1. Nash-nash telah menggabungkan keduanya, dan nash-nash tidak datang dengan hal yang mustahil.

2. Tidak ada pertentangan antara makna ‘Uluw dan Muqobalah (berhadapan). Sesuatu bisa jadi tinggi, dan dia berhadapan, karena berhadapan tidak menuntut sejajar.

Tidakkah kamu melihat seseorang memandang matahari saat terbit, lalu dia berkata: “Ia ada di hadapan wajahku”, padahal matahari berada di langit, dan ini tidak dianggap sebagai kontradiksi, baik secara lafazh maupun makna.

Jika hal ini dibolehkan pada makhluk, maka pada Kholiq lebih utama.

3. Seandainya pun ada pertentangan antara makna ‘Uluw dan Muqobalah pada makhluk, hal itu tidak harus berlaku pada Kholiq.

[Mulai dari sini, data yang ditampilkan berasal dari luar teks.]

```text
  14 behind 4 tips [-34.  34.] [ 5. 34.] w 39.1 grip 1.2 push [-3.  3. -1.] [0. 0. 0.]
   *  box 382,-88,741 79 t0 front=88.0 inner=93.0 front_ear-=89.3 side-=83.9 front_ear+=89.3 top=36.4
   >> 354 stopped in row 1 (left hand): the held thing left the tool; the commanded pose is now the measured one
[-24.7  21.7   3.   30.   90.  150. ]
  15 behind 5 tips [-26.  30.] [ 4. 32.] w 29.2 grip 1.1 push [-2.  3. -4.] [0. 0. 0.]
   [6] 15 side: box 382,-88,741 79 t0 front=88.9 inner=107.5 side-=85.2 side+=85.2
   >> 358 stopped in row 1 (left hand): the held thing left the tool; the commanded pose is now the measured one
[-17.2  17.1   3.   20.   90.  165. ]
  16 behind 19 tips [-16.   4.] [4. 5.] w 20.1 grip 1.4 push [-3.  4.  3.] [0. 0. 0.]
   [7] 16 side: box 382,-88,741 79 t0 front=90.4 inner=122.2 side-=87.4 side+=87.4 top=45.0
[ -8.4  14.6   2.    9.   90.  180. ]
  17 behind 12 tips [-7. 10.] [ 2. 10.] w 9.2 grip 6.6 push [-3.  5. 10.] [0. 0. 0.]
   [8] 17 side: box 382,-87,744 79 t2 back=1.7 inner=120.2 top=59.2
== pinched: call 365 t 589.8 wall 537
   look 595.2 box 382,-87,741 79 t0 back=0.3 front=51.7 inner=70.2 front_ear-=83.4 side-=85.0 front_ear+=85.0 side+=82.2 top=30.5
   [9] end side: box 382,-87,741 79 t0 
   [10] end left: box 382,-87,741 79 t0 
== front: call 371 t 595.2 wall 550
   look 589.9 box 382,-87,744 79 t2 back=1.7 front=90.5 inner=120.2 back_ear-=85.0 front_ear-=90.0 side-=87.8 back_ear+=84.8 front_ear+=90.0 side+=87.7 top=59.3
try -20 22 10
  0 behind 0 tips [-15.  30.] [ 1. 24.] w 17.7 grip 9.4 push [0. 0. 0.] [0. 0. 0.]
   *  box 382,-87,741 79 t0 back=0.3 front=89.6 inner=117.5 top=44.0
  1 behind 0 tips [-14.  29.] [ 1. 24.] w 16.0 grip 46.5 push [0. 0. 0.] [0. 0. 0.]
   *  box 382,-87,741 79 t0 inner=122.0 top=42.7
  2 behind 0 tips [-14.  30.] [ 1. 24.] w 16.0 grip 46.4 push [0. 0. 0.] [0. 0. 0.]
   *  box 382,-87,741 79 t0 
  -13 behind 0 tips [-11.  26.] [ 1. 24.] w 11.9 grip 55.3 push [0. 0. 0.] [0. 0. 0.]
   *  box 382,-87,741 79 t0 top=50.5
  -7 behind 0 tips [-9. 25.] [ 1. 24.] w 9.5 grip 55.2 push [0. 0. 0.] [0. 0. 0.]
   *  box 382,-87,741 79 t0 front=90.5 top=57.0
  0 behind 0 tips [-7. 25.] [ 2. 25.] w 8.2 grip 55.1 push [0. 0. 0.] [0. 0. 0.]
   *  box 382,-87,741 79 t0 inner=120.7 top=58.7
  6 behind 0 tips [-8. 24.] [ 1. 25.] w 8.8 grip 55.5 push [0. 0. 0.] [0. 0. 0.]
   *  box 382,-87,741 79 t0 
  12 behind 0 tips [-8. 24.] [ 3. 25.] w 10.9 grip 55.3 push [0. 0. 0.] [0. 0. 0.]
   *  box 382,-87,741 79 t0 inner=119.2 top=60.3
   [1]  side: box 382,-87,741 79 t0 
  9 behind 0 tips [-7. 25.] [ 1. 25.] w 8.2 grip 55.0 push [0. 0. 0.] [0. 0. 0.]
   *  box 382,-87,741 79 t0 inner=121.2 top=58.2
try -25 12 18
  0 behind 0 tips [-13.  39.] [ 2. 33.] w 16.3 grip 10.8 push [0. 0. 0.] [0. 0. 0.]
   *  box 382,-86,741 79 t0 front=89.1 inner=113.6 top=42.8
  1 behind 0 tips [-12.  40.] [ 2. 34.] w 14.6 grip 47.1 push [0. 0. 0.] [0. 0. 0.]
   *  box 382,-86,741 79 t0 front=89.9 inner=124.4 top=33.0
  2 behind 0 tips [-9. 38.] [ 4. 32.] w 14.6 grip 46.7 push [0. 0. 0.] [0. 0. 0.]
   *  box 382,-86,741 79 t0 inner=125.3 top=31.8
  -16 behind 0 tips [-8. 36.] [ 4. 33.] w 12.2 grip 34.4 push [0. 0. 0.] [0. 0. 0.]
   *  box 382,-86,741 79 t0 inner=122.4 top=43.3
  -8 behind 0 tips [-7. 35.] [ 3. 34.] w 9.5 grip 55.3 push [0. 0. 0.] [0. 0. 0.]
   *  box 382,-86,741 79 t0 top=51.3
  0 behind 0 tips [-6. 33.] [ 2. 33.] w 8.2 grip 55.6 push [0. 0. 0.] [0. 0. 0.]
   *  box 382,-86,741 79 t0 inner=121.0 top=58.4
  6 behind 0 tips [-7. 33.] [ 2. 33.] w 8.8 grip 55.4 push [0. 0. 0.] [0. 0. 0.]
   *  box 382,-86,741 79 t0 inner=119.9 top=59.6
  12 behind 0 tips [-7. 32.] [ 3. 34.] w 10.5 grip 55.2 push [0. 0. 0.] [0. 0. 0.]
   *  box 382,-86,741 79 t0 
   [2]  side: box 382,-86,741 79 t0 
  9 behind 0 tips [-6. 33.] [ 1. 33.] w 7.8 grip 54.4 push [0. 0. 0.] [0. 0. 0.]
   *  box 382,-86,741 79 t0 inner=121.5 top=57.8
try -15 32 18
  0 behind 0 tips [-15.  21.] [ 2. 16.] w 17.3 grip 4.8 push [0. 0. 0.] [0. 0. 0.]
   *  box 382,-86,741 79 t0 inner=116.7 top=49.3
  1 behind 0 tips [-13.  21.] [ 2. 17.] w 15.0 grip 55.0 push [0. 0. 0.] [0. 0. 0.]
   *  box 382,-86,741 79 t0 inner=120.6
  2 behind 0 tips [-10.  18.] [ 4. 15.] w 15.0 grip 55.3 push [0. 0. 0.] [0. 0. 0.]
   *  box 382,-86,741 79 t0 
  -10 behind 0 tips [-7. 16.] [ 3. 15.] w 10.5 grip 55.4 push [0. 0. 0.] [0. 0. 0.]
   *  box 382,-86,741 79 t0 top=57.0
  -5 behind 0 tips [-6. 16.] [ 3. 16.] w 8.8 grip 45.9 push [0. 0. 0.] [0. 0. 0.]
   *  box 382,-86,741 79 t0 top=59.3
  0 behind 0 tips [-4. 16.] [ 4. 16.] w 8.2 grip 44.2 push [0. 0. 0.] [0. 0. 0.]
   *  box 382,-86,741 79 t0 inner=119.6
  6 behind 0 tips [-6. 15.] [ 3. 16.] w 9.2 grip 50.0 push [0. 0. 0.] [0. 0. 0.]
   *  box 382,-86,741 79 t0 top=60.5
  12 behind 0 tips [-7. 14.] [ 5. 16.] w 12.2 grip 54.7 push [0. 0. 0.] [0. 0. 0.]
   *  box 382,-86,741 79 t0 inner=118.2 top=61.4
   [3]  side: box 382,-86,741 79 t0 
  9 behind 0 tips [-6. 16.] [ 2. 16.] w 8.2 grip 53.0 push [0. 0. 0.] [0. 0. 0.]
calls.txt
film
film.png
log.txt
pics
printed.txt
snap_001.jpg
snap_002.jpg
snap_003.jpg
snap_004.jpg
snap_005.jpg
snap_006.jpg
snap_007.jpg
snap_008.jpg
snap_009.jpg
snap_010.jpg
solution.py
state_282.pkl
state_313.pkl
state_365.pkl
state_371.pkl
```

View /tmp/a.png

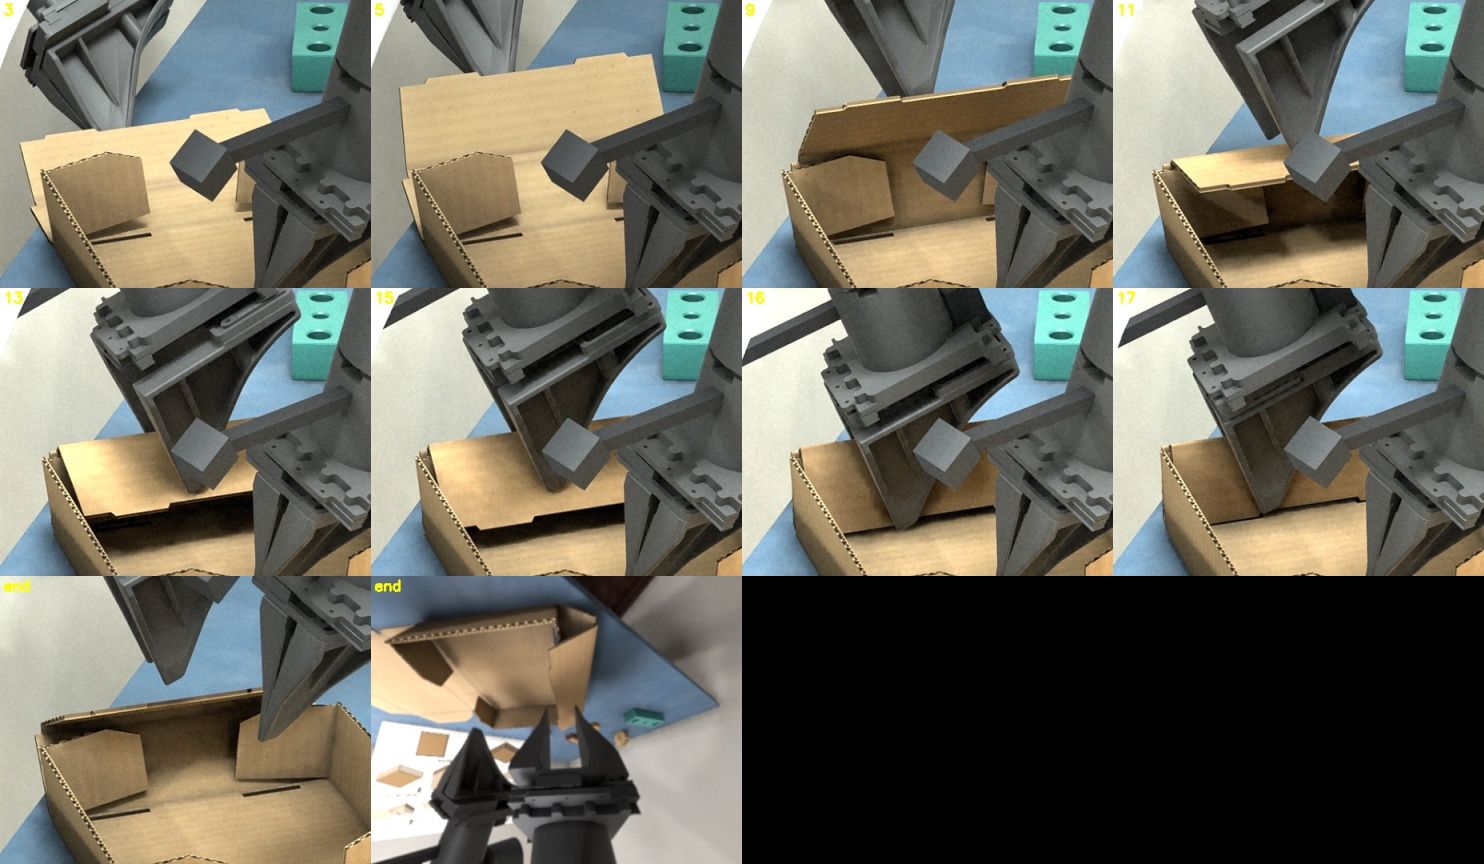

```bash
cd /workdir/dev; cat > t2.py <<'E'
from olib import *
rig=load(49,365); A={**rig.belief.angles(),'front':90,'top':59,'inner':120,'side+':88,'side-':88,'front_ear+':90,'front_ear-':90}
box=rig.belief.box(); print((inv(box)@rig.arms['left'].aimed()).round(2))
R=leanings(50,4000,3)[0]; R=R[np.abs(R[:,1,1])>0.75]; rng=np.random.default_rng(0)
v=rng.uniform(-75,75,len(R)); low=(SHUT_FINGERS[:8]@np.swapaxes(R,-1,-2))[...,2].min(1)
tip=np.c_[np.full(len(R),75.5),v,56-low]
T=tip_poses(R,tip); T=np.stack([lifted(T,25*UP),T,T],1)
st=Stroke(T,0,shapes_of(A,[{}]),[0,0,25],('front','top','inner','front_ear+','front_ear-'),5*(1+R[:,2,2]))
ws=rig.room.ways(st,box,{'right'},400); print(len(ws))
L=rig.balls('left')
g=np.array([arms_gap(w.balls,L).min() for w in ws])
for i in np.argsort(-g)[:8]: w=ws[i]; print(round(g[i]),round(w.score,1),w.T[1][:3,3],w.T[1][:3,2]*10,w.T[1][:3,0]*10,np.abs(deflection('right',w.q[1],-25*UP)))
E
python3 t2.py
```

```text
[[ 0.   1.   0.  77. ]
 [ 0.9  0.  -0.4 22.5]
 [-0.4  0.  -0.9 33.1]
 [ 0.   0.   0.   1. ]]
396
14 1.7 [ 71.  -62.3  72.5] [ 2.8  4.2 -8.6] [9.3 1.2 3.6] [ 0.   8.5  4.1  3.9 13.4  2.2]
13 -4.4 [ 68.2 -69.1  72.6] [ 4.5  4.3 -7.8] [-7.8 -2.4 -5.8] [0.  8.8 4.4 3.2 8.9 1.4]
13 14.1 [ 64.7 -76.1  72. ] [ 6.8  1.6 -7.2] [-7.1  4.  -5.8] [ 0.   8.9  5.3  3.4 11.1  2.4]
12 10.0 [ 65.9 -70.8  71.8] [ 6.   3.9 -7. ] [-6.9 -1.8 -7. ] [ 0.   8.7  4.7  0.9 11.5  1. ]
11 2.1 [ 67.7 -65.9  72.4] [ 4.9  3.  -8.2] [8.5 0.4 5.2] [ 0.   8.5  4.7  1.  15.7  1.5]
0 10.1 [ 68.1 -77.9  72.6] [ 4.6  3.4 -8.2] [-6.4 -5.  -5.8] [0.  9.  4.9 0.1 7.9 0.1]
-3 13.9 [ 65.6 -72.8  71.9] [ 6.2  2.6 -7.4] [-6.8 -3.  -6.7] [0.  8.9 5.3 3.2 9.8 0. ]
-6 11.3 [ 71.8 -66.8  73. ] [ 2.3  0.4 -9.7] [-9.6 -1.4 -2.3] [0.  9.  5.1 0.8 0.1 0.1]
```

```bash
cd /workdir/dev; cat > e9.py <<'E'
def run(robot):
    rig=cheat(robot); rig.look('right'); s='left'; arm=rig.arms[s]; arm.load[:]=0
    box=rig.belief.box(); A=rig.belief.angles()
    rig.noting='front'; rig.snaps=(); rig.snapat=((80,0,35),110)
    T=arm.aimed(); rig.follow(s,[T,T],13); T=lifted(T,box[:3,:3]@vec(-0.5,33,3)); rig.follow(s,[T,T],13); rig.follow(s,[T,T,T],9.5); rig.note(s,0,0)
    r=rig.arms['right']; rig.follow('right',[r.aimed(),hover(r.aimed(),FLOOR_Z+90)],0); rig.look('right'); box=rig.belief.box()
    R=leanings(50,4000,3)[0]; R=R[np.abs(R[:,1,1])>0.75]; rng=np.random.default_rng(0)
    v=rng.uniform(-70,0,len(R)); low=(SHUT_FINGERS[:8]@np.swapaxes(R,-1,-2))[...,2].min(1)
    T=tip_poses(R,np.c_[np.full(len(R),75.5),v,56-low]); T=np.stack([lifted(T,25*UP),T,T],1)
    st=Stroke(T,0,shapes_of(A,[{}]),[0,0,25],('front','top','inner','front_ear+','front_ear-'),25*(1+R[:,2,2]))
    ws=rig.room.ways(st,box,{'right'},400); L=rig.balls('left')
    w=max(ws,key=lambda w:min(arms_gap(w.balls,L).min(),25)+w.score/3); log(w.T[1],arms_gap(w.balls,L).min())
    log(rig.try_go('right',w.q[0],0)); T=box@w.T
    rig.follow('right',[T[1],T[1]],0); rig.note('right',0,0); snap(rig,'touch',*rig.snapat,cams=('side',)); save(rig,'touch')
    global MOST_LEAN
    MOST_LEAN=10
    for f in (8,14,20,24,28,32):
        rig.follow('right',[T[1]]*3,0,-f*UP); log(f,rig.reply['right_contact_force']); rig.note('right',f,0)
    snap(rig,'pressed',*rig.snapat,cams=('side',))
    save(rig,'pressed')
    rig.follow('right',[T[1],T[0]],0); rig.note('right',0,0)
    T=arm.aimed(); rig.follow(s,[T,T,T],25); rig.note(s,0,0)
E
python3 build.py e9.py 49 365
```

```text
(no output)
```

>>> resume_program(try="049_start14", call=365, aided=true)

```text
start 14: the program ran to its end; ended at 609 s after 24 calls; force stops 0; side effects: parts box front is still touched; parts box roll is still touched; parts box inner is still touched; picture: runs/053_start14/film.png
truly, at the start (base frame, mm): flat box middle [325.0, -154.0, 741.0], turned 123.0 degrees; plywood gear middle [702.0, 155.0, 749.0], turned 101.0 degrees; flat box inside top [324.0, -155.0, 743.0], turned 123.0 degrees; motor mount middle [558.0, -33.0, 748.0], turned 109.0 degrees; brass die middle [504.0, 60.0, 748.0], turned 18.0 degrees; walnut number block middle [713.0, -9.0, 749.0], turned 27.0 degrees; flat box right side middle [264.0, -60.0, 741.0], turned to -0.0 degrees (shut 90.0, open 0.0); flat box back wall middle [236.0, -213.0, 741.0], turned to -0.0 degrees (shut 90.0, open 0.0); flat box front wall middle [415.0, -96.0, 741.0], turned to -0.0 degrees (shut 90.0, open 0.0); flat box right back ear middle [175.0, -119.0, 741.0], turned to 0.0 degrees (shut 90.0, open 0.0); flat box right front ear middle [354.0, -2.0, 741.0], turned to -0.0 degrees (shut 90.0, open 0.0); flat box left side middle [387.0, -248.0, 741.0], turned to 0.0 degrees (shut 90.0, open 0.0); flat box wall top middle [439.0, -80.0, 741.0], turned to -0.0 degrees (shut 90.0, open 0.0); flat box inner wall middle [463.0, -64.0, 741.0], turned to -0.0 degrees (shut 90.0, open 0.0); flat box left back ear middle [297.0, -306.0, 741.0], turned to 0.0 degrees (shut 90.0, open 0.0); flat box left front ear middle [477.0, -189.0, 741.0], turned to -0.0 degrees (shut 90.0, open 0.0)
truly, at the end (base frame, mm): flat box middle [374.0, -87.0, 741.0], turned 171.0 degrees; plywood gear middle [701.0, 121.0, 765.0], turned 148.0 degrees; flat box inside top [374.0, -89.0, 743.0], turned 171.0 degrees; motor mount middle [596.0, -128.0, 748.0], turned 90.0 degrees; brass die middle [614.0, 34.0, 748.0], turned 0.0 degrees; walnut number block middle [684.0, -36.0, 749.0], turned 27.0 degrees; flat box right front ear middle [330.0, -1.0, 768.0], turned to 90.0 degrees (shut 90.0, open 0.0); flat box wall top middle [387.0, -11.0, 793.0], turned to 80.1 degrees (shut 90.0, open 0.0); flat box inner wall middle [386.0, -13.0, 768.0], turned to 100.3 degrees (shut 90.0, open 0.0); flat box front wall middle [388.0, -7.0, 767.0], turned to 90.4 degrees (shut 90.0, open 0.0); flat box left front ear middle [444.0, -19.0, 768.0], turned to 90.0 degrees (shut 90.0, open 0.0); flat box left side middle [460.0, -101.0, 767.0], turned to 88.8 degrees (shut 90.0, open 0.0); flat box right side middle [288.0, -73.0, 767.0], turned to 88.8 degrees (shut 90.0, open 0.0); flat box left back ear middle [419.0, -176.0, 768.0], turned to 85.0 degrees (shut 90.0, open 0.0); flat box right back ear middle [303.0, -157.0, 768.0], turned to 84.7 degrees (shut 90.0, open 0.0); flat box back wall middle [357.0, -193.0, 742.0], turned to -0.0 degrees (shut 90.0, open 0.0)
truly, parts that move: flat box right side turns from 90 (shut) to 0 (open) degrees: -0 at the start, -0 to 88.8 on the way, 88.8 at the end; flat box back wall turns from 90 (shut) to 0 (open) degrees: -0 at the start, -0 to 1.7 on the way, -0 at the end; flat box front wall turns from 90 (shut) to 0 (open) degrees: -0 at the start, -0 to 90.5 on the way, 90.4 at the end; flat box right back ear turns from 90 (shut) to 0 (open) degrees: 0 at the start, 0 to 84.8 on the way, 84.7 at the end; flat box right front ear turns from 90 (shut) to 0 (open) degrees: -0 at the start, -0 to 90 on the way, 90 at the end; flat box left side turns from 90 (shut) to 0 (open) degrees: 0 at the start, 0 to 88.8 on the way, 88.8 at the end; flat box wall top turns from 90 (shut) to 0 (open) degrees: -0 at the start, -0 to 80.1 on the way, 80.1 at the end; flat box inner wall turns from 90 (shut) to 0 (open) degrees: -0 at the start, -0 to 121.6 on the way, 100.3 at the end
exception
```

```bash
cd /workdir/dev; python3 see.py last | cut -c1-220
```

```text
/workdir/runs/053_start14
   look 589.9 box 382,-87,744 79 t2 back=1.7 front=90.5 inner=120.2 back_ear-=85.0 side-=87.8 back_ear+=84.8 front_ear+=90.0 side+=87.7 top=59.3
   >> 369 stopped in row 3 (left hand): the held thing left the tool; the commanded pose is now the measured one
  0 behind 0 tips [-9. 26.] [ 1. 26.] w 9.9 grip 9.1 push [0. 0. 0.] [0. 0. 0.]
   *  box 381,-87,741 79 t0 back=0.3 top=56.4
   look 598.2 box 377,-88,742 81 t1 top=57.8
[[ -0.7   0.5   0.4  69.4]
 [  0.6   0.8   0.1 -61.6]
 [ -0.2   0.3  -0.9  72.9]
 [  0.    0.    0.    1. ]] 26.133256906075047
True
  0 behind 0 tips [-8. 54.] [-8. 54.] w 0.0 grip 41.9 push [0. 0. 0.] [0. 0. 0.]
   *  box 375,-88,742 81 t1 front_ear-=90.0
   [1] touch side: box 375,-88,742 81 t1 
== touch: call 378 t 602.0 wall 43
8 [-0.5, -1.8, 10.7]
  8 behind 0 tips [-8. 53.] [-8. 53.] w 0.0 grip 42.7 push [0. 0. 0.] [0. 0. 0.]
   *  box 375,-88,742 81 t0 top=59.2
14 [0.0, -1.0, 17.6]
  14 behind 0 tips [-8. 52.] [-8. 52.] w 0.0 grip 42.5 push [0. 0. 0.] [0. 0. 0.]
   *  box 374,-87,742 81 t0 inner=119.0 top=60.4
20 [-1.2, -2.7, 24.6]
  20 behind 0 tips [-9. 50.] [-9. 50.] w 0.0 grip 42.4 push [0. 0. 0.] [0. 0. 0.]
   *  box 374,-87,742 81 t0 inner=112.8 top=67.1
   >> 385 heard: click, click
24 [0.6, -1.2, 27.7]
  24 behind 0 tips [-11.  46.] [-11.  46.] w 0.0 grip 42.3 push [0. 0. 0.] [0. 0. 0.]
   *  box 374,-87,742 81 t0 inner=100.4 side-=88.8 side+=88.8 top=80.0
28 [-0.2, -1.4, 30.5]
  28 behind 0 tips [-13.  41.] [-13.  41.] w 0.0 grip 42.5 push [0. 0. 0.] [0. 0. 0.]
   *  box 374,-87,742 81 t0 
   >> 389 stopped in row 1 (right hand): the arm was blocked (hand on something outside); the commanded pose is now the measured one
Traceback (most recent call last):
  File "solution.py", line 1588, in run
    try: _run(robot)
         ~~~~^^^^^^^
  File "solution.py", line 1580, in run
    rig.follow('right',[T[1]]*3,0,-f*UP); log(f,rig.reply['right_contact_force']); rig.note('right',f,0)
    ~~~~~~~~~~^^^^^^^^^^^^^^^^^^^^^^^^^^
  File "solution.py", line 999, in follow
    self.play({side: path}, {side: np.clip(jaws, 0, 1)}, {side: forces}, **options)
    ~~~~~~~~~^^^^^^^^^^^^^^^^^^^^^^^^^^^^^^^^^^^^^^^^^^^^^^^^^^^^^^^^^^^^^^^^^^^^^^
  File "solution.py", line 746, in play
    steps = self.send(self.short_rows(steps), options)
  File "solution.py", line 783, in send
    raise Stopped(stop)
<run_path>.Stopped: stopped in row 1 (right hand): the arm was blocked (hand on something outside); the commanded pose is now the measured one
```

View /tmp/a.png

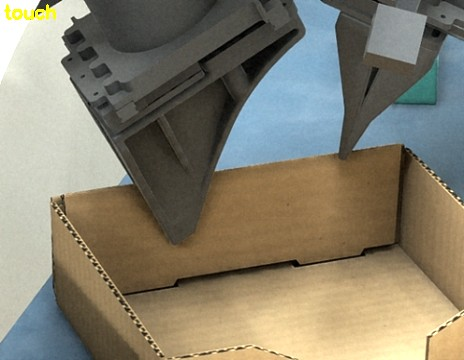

Karena Alloh tidak ada sesuatu pun yang serupa dengan Dia dalam semua sifat-Nya, maka keberadaan-Nya di hadapan wajah orang yang Sholat tidak menuntut bahwa Dia berada di tempat atau tembok yang dia hadapi saat Sholat, karena wajibnya ‘Uluw-Nya dengan Dzat-Nya.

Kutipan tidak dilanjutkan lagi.